Votre juridiction, comme toute Cour d'appel, occupe une place centrale sur l'échiquier judiciaire. « Juge des premiers juges », elle est aussi soumise au contrôle de la Cour Suprême.

Votre tâche est essentielle : vous veillez à la juste application du droit et au bon déroulement du procès en première instance ; pour accomplir votre office, vous appliquez un corps de règles processuelles propres à l'appel.

Vous avez ainsi une vision complète de la procédure civile.

À votre parfaite connaissance du droit processuel s'ajoute enfin une sensibilisation particulière aux problèmes de l'administration de la justice.

Nul n'ignore que les Cours d'appel se trouvent dans une situation préoccupante en raison de leur encombrement.

Je ne répondrais pas à votre attente légitime, si je n'évoquais pas devant votre assemblée les orientations que j'entends privilégier afin de remédier efficacement à ce qui pourrait bien devenir un blocage de la justice civile.

Les propos tenus dans cette enceinte sont l'écho des vives préoccupations qui me sont régulièrement rapportées depuis mon arrivée place Vendôme.

De toute part me viennent des plaintes : l'encombrement des rôles, le difficile écoulement des flux, la lenteur de la justice ... Bref, ici ou là, ici et là, la machine se grippe.

Ces préoccupations, exprimées notamment par les Chefs de Cour qui m'ont remis au début de l'été dernier le fruit de leurs réflexions, doivent impérativement trouver une réponse.

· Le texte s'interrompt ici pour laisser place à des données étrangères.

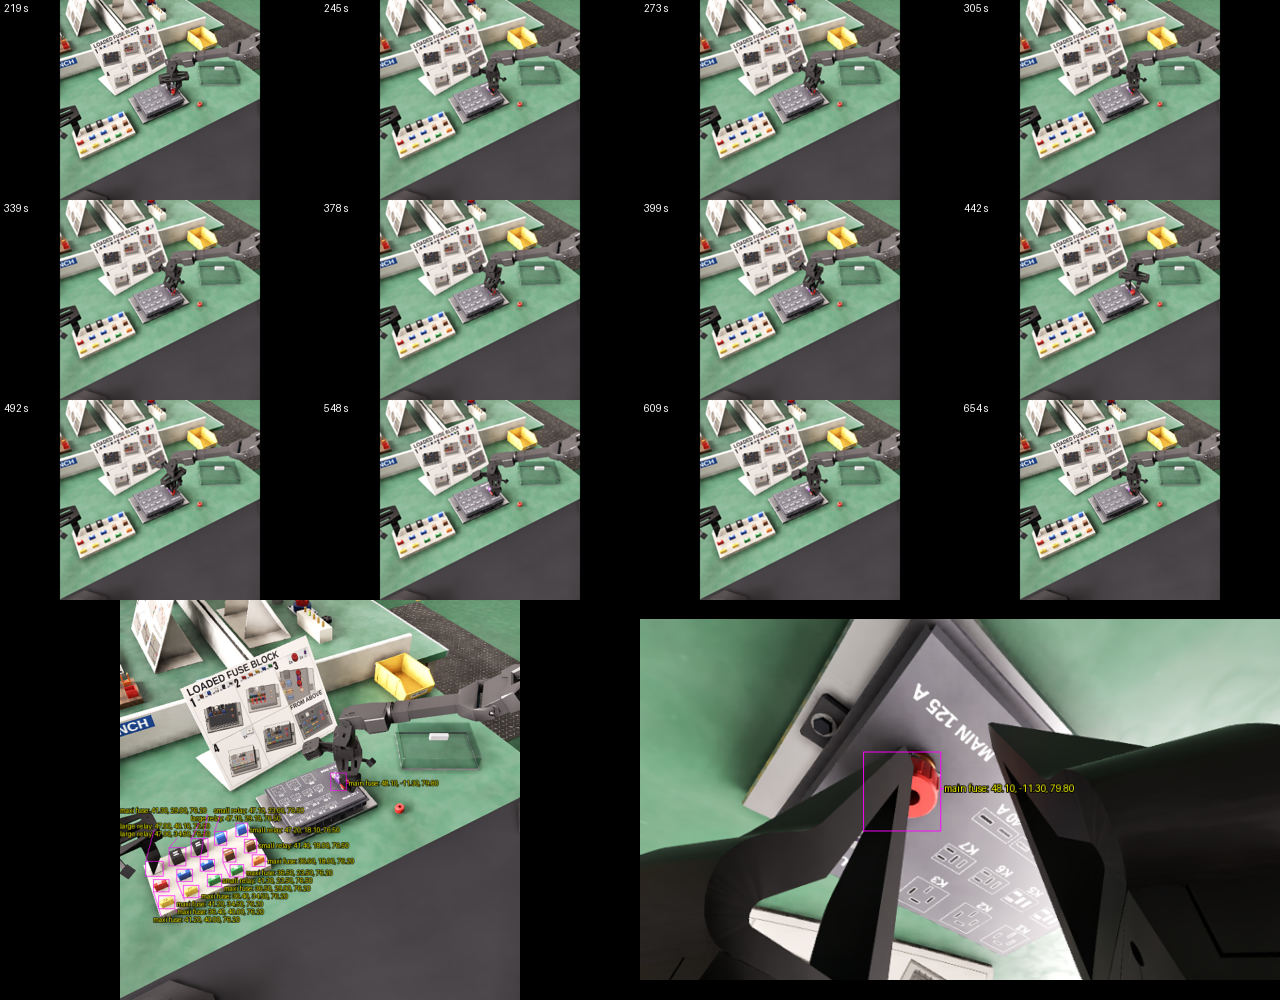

À cet égard, la mission confiée au Président Jean-Marie Coulon n'est ni le fruit du hasard, ni le produit d'une réflexion fortuite et conjoncturelle. Elle participe d'une démarche qui se veut pragmatique et volontaire.

Les besoins sont divers, les aspirations sont nombreuses, voire contradictoires.

Dans un tel contexte, il n'y a pas de solution de facilité. Une réflexion globale et particulièrement approfondie s'impose comme première étape.

C'est dans cet état d'esprit que le Président Coulon mène sa mission d'étude et de propositions sur la procédure civile.

Mon propos n'est pas d'anticiper sur ses conclusions en préjugeant du résultat de ses travaux, ni de porter atteinte à l'indépendance qui doit être la sienne.

Ce n'est qu'à ce prix qu'une réforme équilibrée et impartiale pourra être conduite.

Mais, je puis vous dire dès aujourd'hui que j'approuve sa démarche d'homme de dialogue. Il s'est imposé une double exigence, consulter afin de poser un diagnostic et commenter encore, avant de prescrire le traitement.

Le Président Coulon déposera son rapport au mois de décembre prochain. Fruit de son travail personnel et enrichi par les enseignements de la pratique, il constituera un document essentiel.

Le Gouvernement trouvera ainsi une base solide pour se déterminer et faire ses choix.

Je veux toutefois vous confier le double souci qui est le mien et qui devra guider la réforme :
    – moderniser l'institution judiciaire pour en faire un outil performant dans l'intérêt de nos concitoyens ;
    – aménager les procédures pour améliorer et accélérer le traitement du contentieux.
      
Naturellement, il est des impératifs incontournables, je pense aux principes directeurs de la procédure civile française qui font l'honneur de notre pays et que magistrats et auxiliaires de justice contribuent à préserver, tel le respect du contradictoire.

Tous ici, nous sommes animés par la même volonté d'assurer la pérennité de notre État de droit. La recherche de l'intérêt des plaideurs est notre ligne de conduite.

Cependant, notre société est à un tournant de son histoire. Et il y va aujourd'hui de la survivance même de ces principes tant est forte la menace des contraintes qui pèsent sur la Justice.

Un nouveau visage, celui du siècle prochain, doit être donné à la justice ; un nouveau souffle doit être donné à notre droit processuel. Il convient de transcender les schémas existants pour préserver les valeurs fondamentales auxquelles nous sommes attachés.